Hélène en su propia arena
Guadalupe Loaeza
El destino de Hélène Blocquaux hizo que llegara un día a México. Fue un 2 de marzo del año 1988, fecha que nunca olvidará la autora de Cuentos de arena, ya que ese día, clarito sintió que su vida daba un vuelco de 180 grados. Nunca se imaginó que este país la atraparía cuerpo y alma; de allí su gana de entregarse a él. Hemos de decir que Hélène venía de Francia muy bien preparada para su nueva misión, después de estudiar la carrera de Lenguas Extranjeras en Clermont-Ferrand, la ciudad donde naciera el filósofo, Blaise Pascal. Al llegar a México, su compromiso era bien específico, enseñar la lengua de Molière en la Universidad Autónoma de Morelos. Lo que entonces no sabía era que unos años después inauguraría la primera Alianza Francesa en Cuernavaca; tampoco sabía que en la “Ciudad de la eterna primavera” nacerían sus dos hijos y menos sabía que el destino le tenía otra misión, para unos años después, muy lejos de México. No, Hélène, nunca se imaginó que viajaría a la ciudad donde se encontraba la biblioteca más famosa del mundo, ¡¡¡Alejandría!!! Una biblioteca que formaba parte de las siete maravillas del mundo. ¿Qué le esperaba en Egipto, país donde su bisabuelo, un siglo atrás, había ejercido su misma vocación? Aparte de haber sido nombrada, en el 2002 como la directora del Centro Francés de Alejandría, ¿quién más la aguardaba con tanta impaciencia? Nada menos que la escritura, así como la fotografía, dos artes que la acompañaron durante toda su estancia. Hay que decir que fue en Alejandría donde realmente Hélène empezó a escribir, es decir en un país que no era el suyo, ni por adopción, pero que sin embargo, resultaba sumamente inspirador.

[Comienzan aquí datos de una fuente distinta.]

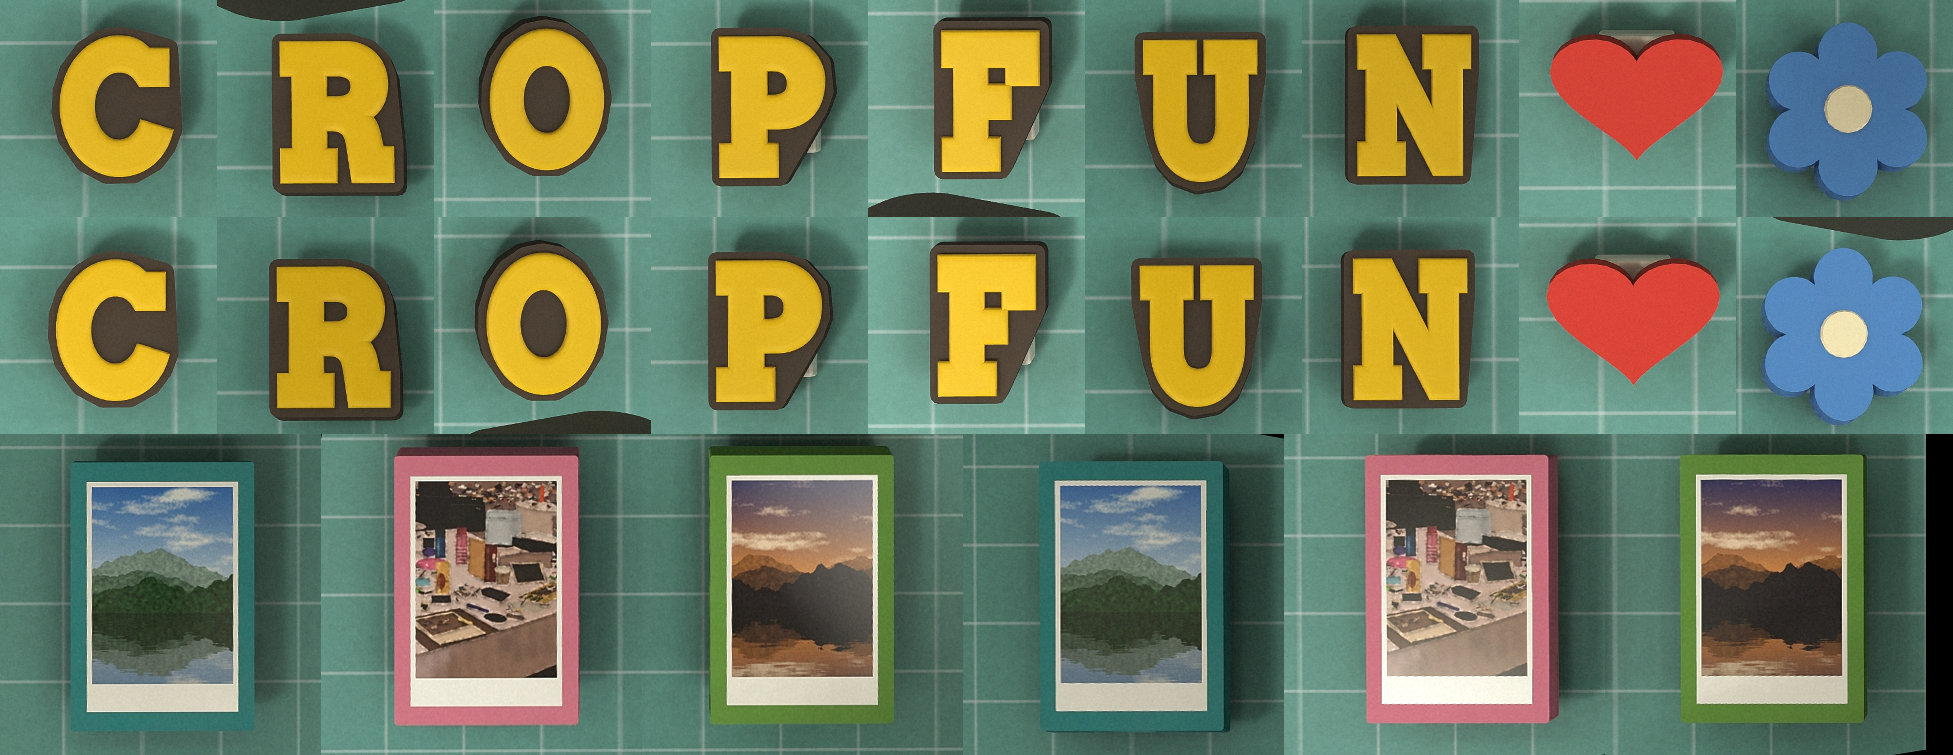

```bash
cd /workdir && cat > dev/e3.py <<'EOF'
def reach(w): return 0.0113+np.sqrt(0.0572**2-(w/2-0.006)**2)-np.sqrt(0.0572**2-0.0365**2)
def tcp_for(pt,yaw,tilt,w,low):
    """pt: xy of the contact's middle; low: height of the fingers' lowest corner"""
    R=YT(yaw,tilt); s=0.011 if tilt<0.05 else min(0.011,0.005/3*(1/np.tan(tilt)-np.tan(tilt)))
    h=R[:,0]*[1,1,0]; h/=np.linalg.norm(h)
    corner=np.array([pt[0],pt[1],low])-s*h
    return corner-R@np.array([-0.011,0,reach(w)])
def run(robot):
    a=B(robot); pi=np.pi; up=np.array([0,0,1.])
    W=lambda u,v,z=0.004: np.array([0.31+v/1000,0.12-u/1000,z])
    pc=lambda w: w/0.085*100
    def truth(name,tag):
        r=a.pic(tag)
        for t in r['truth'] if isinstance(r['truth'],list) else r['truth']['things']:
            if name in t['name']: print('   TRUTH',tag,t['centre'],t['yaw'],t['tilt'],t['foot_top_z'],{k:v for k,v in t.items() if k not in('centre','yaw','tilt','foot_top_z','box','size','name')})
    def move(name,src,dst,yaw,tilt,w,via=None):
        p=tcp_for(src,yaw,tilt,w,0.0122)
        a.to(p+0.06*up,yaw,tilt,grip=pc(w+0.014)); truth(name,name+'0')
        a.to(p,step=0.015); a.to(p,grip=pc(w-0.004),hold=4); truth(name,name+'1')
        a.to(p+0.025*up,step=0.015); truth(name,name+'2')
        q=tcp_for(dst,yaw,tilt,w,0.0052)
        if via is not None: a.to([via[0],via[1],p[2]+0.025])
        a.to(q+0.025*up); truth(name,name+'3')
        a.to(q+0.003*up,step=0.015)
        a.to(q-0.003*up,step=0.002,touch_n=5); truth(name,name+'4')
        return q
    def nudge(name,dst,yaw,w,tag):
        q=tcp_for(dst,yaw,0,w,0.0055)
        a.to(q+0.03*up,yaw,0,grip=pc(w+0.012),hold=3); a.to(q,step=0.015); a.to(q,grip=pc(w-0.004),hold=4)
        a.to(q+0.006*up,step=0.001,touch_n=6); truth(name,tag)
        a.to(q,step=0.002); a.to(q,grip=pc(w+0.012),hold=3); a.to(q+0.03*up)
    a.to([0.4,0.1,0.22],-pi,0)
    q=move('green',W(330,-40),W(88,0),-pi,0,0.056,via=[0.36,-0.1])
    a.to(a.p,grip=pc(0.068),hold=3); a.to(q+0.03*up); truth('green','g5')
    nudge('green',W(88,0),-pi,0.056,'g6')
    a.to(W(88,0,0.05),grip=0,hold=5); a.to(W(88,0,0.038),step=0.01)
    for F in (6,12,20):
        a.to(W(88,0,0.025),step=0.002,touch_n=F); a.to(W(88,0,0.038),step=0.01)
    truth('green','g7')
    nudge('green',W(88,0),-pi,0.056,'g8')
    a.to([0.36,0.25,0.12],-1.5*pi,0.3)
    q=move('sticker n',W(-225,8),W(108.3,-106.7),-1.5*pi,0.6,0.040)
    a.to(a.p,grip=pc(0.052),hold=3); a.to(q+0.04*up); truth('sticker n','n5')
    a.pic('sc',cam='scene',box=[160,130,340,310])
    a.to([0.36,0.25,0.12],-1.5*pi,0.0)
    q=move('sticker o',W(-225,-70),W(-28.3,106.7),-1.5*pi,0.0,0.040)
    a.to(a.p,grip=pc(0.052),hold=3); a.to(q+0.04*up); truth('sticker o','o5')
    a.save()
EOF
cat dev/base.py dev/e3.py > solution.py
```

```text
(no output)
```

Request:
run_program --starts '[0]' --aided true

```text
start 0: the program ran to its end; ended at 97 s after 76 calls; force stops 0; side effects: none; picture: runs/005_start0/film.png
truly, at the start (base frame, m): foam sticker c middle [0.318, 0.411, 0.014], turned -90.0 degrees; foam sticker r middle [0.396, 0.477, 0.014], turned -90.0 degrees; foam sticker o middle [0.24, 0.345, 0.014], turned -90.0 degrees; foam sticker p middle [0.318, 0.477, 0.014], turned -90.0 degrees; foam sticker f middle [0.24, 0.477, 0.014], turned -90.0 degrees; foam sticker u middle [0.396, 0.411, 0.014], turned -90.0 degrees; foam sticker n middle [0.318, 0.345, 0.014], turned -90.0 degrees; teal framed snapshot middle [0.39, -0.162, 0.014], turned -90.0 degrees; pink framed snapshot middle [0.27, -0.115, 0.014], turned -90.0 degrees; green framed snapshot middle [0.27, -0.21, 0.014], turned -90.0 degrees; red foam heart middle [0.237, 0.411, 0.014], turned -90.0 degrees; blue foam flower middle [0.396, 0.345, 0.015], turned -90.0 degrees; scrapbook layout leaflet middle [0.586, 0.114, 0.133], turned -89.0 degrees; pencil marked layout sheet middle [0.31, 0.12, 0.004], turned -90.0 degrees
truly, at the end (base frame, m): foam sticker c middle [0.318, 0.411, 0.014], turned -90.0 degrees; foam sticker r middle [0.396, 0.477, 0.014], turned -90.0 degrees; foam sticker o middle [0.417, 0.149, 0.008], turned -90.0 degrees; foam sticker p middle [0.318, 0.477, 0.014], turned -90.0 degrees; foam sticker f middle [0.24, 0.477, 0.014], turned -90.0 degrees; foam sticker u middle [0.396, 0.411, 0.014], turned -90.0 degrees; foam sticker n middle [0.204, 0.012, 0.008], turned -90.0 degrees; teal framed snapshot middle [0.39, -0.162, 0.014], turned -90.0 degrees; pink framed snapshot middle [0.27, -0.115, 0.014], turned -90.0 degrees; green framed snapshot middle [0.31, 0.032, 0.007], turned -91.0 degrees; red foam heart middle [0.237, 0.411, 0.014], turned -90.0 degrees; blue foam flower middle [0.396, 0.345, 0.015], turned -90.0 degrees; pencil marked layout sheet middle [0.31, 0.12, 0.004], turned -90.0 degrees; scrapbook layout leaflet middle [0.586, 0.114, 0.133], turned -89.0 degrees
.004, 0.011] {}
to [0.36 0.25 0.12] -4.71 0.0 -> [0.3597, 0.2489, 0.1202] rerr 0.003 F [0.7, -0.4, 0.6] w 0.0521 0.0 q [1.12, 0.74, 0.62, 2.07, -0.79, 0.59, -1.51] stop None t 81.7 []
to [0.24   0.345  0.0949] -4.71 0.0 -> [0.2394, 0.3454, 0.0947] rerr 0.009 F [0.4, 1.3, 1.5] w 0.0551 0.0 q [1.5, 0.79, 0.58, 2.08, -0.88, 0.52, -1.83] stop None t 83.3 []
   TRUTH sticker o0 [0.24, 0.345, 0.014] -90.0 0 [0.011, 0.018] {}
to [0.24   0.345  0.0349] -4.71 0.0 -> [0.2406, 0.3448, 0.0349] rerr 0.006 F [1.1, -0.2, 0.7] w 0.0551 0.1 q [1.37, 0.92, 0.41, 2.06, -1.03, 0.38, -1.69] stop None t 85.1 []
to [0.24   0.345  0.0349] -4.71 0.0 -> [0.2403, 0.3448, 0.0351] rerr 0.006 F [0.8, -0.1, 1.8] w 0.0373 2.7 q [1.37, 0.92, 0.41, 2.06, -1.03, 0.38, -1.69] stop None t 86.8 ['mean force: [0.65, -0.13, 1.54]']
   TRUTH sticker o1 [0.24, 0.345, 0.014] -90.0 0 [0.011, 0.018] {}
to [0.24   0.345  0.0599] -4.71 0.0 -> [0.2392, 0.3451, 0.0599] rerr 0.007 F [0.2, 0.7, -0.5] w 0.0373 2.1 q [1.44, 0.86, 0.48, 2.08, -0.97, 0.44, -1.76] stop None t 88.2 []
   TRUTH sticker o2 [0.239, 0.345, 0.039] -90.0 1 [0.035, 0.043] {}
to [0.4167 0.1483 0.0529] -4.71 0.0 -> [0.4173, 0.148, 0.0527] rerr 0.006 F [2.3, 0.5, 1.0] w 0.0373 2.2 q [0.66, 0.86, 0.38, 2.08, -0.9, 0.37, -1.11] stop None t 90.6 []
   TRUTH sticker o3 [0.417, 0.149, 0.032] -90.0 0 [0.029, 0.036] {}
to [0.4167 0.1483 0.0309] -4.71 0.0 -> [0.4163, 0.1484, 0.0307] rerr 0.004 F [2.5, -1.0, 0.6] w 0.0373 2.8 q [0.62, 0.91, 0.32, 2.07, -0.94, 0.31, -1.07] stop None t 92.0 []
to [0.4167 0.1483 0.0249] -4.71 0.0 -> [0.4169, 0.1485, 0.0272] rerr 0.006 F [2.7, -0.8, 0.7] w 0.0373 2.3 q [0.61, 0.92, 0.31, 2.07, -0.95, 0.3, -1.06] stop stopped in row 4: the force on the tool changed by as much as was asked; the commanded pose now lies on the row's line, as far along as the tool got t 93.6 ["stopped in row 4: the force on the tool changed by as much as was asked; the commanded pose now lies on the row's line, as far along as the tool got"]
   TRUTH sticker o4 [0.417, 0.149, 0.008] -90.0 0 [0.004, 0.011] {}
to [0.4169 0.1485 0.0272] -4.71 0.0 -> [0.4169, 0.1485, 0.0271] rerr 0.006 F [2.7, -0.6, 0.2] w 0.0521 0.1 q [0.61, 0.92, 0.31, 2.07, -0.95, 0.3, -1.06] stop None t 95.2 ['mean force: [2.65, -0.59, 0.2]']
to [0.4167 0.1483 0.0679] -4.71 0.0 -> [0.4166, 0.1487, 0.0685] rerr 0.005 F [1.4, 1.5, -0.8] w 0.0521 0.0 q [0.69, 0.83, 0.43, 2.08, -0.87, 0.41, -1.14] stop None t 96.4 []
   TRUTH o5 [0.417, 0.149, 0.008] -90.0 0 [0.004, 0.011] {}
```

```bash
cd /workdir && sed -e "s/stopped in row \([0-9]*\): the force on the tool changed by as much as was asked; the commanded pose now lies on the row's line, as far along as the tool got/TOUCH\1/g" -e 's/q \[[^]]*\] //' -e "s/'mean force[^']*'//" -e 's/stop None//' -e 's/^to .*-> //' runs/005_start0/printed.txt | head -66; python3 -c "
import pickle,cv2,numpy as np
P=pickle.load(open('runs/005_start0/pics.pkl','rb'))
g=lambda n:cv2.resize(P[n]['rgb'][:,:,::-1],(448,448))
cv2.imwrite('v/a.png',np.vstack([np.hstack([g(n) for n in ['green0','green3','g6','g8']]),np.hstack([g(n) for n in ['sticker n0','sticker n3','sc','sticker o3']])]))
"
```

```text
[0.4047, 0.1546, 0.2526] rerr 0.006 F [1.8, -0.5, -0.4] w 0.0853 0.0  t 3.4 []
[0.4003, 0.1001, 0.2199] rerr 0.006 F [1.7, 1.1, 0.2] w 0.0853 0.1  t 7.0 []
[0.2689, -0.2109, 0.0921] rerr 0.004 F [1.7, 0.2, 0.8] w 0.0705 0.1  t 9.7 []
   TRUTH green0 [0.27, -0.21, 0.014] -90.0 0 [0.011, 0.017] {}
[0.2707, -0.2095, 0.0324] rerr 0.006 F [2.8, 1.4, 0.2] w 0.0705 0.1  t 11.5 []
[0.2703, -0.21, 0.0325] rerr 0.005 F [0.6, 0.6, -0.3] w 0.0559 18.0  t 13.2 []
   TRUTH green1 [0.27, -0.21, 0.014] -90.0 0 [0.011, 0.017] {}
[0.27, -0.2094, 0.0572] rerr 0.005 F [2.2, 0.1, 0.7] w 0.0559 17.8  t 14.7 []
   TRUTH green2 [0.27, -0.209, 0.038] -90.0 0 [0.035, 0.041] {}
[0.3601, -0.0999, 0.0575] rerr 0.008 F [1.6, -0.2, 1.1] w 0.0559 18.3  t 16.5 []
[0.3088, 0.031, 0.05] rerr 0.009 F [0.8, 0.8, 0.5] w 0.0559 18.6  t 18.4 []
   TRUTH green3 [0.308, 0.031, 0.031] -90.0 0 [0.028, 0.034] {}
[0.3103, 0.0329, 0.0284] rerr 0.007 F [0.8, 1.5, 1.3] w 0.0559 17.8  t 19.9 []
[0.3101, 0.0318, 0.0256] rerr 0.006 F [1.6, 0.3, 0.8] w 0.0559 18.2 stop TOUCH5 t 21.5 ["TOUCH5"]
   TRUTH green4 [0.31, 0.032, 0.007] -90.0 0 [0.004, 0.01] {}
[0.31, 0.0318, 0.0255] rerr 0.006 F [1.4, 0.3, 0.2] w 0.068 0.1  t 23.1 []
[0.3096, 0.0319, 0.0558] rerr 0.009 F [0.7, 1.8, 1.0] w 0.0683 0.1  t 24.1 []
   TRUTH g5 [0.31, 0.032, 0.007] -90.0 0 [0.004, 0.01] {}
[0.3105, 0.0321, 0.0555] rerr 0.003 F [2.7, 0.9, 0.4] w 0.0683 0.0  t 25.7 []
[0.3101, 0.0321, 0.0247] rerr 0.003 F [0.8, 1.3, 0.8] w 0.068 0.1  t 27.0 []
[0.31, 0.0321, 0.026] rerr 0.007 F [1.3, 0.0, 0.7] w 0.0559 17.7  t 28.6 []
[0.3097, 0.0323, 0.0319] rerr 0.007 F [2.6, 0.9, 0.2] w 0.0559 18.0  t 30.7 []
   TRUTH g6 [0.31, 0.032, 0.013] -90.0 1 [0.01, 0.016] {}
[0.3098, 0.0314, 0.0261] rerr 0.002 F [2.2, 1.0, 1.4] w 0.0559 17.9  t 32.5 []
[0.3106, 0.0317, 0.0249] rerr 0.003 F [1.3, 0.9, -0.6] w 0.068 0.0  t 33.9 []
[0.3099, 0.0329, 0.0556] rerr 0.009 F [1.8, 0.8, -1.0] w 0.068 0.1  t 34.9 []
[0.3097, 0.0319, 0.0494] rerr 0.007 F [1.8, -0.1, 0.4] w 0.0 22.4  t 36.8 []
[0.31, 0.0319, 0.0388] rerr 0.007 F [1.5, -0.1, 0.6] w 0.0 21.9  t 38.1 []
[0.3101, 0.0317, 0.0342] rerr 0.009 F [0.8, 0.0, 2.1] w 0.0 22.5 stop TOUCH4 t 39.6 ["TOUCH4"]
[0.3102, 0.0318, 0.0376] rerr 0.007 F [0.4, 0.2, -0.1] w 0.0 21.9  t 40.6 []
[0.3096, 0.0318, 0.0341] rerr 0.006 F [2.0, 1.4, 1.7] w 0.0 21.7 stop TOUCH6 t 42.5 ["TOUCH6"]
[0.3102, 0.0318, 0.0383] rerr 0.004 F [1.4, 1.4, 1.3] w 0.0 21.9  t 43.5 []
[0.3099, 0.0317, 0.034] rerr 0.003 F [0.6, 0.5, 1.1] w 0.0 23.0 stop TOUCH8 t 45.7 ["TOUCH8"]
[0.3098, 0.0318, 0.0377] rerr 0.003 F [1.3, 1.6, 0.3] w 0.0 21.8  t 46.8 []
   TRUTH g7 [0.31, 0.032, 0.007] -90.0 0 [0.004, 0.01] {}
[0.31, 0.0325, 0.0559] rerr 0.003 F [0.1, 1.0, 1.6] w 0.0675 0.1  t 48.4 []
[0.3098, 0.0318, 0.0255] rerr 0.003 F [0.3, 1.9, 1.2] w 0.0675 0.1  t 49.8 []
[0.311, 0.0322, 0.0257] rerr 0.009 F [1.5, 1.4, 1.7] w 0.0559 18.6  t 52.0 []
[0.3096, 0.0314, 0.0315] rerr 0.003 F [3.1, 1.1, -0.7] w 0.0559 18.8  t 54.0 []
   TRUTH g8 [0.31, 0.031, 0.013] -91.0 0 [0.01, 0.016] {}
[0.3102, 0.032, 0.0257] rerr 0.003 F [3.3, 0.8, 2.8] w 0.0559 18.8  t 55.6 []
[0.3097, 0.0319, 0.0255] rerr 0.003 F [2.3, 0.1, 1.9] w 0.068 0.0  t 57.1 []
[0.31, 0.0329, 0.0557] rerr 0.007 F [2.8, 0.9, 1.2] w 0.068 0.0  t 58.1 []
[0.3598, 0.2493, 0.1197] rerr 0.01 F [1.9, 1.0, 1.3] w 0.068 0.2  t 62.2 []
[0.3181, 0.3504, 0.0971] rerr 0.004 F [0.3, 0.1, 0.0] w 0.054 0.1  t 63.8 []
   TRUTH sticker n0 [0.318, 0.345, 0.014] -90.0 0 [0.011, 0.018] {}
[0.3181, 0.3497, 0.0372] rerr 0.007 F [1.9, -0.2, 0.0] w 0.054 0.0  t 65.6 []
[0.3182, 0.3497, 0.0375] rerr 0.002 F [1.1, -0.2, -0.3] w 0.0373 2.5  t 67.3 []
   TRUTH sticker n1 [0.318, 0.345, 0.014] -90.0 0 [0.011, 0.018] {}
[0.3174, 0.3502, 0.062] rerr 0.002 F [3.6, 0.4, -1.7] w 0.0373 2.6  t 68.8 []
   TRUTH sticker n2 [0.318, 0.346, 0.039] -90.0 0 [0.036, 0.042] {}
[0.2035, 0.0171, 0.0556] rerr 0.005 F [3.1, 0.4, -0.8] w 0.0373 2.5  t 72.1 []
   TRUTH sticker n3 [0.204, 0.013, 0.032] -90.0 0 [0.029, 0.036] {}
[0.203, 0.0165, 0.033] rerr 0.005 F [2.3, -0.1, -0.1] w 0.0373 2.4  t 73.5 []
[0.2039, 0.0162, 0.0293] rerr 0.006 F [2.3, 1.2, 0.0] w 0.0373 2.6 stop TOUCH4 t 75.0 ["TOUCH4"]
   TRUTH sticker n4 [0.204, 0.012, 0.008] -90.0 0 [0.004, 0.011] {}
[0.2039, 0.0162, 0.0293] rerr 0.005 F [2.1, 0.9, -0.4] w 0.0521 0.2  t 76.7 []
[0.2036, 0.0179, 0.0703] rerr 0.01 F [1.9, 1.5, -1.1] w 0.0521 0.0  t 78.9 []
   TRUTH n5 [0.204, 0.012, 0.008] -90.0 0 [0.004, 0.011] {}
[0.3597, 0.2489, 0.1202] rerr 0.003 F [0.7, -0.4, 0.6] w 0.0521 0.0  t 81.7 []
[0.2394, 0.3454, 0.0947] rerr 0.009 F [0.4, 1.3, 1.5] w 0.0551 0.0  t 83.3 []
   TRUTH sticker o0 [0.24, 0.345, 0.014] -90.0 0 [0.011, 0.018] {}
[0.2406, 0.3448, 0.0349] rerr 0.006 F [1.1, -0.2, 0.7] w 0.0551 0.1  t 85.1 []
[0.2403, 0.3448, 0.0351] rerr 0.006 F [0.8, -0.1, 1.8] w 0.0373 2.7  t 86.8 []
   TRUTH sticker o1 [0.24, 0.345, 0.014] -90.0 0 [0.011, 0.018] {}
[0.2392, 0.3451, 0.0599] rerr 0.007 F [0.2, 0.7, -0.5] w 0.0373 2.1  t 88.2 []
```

No obstante la gratísima e interesante compañía de su amiga la escritura, Hélène empezó sentir nostalgia por Francia. A pesar de no conocer su ciudad natal, Grenoble, donde nació el 15 de julio de 1966, por extraño que parezca, echaba de menos sus montañas, pero sin duda por lo que sentía más nostalgia era por sus hijos. Es cierto que, para ella, mudarse de un país a otro se había convertido en una costumbre en su vida. No pasó mucho tiempo en viajar a París, donde se inscribió en el Conservatoire Européen d’écriture audiovisuelle. Allí se especializó en series televisivas.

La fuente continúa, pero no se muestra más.